Г-н Штейн вышел из кабинета.
– Будешь юродствовать, я тебе почки отобью, – пробасил мой надзиратель. – Если что потребуется, говори мне, понял?
Я собрался послать его, но передумал. Здоровье еще пригодится.
– Понял. Подушку, плед, чай с молоком и сэндвич.
– Угу, а хрен с горчицей не хочешь? – ухмыльнулся верзила. – Или еще чего сладенького?
Когда он вышел, я сел в кресло и включил компьютер. Экран замерцал и запросил пароль доступа. Я проверил телефон. Он безмолвствовал. Итак, я в полной изоляции, под надежной охраной. Я приподнял чернильницу. Бронзовая нимфа весила прилично. В случае необходимости ей можно легко свалить с ног.
Я поставил чернильницу на место. По словам папы Скруджа, с ирландской компании Влад перевел деньги тремя платежами.

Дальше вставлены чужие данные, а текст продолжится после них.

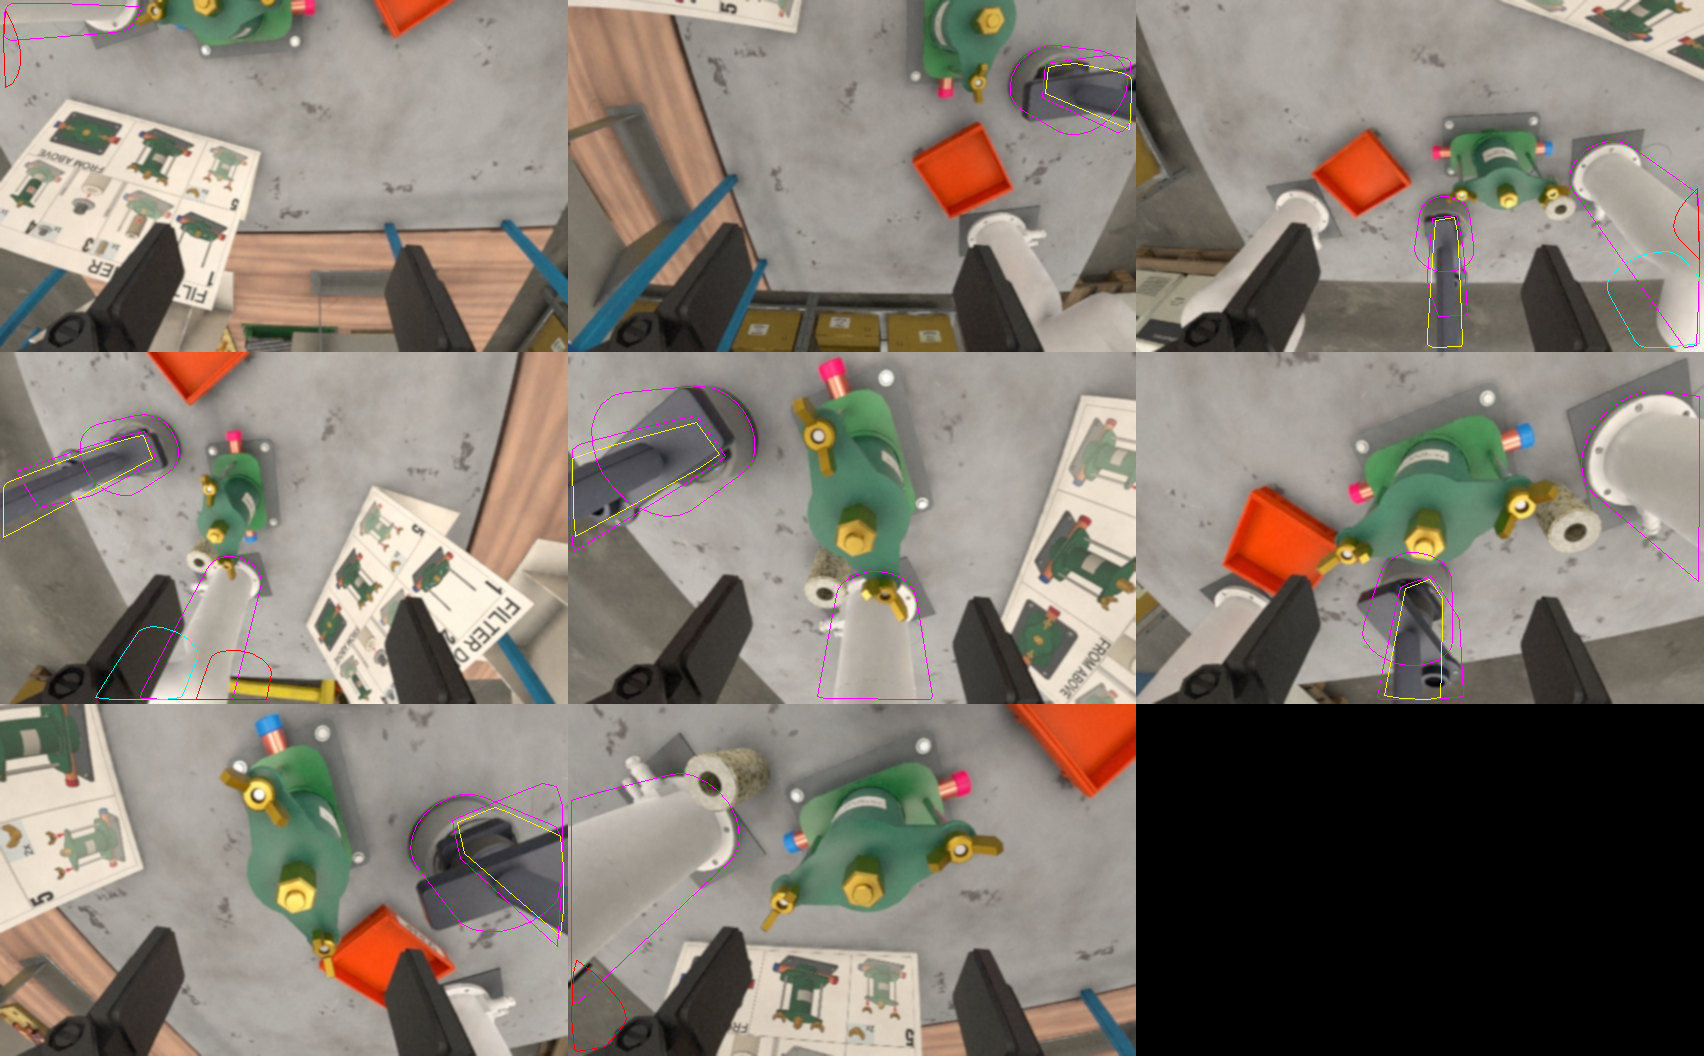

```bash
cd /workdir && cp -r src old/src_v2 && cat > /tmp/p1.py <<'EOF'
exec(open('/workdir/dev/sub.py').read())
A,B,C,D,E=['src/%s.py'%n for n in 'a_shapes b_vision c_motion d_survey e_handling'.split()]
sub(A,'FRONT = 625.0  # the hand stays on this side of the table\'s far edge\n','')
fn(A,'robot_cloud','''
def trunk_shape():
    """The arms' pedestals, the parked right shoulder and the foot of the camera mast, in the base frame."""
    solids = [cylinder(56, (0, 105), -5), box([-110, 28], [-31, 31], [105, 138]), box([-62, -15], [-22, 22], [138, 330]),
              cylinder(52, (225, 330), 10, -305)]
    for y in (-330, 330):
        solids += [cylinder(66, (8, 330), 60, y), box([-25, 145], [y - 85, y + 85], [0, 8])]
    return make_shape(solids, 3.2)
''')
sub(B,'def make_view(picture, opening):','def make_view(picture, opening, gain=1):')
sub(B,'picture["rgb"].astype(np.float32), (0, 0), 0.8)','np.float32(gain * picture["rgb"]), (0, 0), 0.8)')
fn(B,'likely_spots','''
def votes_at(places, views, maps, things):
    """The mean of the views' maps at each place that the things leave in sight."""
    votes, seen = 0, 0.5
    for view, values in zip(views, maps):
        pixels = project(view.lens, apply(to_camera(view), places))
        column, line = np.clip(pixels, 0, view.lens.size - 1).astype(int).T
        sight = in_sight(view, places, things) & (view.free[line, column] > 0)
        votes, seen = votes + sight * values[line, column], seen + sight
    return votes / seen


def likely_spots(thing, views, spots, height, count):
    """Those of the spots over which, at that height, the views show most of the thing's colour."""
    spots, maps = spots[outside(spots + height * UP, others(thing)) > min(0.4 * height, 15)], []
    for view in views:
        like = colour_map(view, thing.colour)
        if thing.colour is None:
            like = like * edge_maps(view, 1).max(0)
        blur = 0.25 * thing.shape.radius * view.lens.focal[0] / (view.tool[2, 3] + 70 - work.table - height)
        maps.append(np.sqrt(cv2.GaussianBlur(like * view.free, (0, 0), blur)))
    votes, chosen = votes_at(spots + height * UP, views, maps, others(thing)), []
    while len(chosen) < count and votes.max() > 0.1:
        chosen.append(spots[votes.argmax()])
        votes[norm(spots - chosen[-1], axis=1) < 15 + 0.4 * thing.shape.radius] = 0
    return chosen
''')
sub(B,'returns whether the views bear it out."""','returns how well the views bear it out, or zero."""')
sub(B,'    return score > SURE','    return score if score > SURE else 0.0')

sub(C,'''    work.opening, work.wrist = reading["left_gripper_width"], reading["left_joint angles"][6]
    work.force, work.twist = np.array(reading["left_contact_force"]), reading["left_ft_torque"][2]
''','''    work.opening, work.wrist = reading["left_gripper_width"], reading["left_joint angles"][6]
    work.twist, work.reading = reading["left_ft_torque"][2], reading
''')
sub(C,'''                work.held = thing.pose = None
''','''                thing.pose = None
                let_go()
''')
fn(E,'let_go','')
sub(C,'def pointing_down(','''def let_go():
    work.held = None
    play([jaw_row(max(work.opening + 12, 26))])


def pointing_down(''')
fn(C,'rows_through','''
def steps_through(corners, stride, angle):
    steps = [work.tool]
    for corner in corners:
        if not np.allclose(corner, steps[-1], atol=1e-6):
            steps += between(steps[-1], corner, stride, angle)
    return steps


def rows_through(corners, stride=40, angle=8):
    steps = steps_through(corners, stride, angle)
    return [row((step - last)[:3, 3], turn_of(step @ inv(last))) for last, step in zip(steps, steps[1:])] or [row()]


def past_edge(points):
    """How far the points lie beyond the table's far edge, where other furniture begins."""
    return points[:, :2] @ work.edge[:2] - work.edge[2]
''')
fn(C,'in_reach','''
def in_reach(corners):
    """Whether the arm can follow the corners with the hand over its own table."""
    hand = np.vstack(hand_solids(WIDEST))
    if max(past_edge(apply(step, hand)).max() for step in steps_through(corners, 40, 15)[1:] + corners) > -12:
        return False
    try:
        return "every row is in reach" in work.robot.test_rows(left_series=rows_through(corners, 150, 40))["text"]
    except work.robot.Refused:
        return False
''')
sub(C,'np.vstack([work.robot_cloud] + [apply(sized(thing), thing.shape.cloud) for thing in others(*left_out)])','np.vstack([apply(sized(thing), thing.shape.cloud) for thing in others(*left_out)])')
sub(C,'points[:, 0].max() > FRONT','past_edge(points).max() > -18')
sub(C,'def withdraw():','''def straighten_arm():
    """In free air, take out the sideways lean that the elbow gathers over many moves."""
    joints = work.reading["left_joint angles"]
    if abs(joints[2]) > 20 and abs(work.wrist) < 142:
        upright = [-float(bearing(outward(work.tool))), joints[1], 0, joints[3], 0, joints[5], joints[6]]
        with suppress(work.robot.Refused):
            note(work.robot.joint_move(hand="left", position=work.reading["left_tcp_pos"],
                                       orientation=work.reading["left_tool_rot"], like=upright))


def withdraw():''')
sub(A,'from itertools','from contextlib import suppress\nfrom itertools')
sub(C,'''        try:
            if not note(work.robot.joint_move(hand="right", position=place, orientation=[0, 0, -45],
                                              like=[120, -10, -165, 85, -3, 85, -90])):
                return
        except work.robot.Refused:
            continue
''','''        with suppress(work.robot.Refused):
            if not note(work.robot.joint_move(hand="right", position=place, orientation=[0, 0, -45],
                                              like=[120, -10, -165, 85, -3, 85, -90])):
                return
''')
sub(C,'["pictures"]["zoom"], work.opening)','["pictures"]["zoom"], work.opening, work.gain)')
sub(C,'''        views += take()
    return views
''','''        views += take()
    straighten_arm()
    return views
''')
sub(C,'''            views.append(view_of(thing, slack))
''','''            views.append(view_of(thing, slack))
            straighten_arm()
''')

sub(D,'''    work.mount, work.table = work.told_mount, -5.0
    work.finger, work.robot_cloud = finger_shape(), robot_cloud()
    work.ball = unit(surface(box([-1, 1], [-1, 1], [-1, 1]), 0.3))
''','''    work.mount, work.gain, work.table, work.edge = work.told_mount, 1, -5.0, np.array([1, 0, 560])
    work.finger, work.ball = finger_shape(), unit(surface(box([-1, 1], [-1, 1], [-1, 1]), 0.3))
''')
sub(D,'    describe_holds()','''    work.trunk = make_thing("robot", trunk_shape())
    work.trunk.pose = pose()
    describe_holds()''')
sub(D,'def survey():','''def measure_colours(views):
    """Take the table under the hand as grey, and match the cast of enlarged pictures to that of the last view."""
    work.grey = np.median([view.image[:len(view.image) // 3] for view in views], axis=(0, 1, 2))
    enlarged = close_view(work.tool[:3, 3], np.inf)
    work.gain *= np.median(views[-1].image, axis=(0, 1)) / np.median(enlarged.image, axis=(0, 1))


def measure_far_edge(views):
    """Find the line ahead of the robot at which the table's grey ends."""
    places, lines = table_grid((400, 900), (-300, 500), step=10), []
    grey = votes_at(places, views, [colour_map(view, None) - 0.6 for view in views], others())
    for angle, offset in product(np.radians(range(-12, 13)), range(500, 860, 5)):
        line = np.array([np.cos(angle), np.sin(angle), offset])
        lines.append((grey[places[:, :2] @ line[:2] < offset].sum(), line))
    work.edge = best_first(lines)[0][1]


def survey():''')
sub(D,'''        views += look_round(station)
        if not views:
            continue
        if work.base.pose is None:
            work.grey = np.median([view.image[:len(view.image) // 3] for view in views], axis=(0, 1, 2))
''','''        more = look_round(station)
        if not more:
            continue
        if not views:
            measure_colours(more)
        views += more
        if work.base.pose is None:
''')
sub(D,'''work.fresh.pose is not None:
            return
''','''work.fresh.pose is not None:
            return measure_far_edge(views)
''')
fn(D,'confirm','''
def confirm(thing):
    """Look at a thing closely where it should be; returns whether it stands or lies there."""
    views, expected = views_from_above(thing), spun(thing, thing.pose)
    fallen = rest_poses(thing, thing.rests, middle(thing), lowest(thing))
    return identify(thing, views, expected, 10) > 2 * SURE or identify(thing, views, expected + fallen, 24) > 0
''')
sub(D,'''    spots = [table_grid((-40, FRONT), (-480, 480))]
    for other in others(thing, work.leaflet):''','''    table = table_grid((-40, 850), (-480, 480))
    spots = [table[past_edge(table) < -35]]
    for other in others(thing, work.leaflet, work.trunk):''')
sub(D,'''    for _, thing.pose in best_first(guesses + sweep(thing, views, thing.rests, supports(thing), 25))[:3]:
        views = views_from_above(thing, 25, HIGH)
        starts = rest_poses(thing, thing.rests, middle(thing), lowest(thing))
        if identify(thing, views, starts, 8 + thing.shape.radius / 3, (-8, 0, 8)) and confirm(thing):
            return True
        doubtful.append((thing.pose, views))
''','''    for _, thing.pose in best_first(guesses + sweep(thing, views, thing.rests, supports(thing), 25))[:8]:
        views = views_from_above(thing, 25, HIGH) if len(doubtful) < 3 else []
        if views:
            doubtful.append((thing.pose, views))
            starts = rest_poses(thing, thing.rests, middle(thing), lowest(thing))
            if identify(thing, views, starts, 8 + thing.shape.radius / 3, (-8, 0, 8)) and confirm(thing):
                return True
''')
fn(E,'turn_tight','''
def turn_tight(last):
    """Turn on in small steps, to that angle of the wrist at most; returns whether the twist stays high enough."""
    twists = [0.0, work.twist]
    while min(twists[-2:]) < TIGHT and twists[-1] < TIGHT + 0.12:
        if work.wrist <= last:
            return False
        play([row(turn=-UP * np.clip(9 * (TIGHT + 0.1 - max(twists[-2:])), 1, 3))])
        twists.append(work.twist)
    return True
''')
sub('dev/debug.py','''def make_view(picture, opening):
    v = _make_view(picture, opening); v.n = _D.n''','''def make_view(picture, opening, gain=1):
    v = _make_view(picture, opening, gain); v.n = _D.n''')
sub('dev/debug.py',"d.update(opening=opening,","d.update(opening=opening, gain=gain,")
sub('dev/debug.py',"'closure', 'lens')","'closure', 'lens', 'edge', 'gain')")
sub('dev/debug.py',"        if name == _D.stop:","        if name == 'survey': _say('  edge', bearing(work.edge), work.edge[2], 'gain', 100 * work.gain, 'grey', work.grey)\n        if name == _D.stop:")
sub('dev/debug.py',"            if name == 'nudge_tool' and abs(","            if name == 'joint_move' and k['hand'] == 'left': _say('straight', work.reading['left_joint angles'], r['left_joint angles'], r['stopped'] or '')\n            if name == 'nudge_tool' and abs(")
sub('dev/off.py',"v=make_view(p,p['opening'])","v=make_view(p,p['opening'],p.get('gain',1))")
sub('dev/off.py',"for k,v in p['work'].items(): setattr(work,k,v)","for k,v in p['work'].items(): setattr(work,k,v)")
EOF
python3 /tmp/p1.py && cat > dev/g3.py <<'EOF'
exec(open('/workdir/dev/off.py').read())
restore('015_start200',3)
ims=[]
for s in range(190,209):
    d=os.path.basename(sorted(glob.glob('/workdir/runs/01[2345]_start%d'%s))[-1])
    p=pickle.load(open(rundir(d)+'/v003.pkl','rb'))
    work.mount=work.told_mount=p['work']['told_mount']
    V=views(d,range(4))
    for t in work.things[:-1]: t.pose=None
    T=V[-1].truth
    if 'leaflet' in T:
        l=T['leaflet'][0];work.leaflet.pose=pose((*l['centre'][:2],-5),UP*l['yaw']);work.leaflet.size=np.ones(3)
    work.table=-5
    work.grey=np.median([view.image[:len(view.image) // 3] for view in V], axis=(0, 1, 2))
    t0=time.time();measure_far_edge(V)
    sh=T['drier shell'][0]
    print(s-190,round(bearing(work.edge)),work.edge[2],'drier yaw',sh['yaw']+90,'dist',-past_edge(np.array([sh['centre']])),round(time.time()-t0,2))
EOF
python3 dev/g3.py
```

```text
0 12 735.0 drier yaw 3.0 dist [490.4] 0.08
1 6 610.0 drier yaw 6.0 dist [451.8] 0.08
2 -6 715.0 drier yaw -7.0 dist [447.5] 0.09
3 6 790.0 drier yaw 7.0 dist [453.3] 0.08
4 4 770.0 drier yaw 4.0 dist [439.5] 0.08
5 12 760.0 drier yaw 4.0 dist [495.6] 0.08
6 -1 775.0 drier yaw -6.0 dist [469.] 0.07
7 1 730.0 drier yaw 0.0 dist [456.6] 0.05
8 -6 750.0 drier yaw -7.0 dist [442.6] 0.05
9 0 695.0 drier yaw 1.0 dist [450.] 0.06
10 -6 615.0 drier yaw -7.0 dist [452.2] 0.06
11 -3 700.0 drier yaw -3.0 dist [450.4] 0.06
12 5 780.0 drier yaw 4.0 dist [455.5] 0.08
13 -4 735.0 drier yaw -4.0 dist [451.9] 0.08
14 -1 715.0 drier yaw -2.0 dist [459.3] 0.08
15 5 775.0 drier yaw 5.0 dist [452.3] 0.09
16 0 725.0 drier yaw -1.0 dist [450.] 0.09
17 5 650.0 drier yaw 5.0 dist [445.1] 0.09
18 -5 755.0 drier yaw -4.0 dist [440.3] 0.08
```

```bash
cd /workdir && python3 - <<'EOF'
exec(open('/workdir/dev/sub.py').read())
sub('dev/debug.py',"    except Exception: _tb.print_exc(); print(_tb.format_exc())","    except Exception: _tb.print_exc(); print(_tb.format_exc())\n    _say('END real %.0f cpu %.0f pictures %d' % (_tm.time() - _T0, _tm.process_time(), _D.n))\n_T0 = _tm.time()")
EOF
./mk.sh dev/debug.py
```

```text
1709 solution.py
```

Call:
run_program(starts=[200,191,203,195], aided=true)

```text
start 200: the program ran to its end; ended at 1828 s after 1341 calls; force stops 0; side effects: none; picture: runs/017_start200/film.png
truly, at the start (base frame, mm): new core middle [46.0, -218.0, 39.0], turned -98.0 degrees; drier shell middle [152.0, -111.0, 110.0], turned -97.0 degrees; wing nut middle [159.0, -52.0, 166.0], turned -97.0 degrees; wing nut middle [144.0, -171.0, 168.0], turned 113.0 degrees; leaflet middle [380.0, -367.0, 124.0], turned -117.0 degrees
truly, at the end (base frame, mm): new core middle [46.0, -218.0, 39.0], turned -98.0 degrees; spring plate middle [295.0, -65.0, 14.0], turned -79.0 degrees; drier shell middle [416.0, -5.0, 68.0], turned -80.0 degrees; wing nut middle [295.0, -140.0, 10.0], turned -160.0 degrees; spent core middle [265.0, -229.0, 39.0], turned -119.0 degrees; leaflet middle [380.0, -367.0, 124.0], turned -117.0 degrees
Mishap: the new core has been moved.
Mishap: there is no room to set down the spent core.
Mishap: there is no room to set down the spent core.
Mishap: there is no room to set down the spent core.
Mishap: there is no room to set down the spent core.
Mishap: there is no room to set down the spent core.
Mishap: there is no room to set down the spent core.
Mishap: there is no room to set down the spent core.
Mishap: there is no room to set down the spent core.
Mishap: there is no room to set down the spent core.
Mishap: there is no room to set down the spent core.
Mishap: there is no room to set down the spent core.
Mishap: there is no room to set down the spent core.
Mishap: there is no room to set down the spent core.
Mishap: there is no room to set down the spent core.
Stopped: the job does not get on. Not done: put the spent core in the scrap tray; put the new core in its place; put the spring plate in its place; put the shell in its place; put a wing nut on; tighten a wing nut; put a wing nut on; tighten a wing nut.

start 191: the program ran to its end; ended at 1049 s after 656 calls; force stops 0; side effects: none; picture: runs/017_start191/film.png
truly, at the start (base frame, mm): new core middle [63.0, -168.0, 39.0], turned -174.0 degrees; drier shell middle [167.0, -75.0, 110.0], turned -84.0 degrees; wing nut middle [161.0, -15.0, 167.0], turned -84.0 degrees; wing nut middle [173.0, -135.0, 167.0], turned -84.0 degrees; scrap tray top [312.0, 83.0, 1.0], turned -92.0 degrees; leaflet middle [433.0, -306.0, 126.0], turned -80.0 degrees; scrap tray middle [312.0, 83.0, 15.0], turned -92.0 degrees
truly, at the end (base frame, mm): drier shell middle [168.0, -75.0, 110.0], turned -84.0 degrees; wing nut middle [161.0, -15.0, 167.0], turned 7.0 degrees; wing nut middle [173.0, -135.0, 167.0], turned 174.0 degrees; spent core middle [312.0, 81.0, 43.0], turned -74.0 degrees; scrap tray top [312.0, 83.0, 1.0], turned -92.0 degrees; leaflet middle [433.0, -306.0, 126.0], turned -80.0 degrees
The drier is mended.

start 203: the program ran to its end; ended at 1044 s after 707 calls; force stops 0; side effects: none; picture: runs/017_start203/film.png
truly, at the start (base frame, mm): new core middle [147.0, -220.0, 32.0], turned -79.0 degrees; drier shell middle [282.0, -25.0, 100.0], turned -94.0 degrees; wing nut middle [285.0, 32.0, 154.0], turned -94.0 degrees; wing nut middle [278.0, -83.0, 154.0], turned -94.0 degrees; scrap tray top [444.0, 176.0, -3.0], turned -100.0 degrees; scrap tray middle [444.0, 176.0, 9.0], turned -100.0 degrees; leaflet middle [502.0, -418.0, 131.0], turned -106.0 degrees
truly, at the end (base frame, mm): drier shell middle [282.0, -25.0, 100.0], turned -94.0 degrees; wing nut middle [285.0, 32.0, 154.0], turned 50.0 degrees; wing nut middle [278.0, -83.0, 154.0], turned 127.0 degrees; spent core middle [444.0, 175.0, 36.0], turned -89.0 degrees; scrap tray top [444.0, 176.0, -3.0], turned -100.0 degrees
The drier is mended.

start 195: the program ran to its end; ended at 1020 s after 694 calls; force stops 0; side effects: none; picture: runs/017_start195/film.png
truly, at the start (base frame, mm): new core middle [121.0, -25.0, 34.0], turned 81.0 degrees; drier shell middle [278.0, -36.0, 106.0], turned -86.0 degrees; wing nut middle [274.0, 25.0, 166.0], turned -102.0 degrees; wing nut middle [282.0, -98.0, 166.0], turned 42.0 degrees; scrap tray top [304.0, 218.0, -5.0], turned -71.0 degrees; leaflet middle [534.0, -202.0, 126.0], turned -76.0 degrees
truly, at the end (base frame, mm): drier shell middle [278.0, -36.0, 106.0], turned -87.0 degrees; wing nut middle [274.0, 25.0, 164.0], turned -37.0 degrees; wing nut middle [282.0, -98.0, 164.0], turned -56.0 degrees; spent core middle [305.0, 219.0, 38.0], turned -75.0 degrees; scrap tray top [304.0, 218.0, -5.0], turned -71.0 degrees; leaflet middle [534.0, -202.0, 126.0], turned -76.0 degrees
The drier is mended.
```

Шесть миллионов – его долг Сержу. С этим все понятно, но почему еще два и семнадцать? Странно. Может, он таким образом попытался скрыть от Сержа часть денег? Или у Влада был сообщник. Или сообщница. Например, та незнакомая девушка, про которую упоминал Макс. Ей, вероятно, и были отправлены два миллиона. Кто же эта незнакомка? Ее видел Николя, но он эту девушку не знал – иначе не расспрашивал бы у Макса, кто она такая. И как же теперь ее найти, если Николя мертв, а Влад исчез? Да уж, вляпался я в историю – доказывай теперь свою невиновность. Ладно, Антуан, паниковать пока не стоит, впереди еще целых шесть дней. Надо обязательно найти связь между пропажей денег и смертью Николя. В том, что эта связь существует, я не сомневался.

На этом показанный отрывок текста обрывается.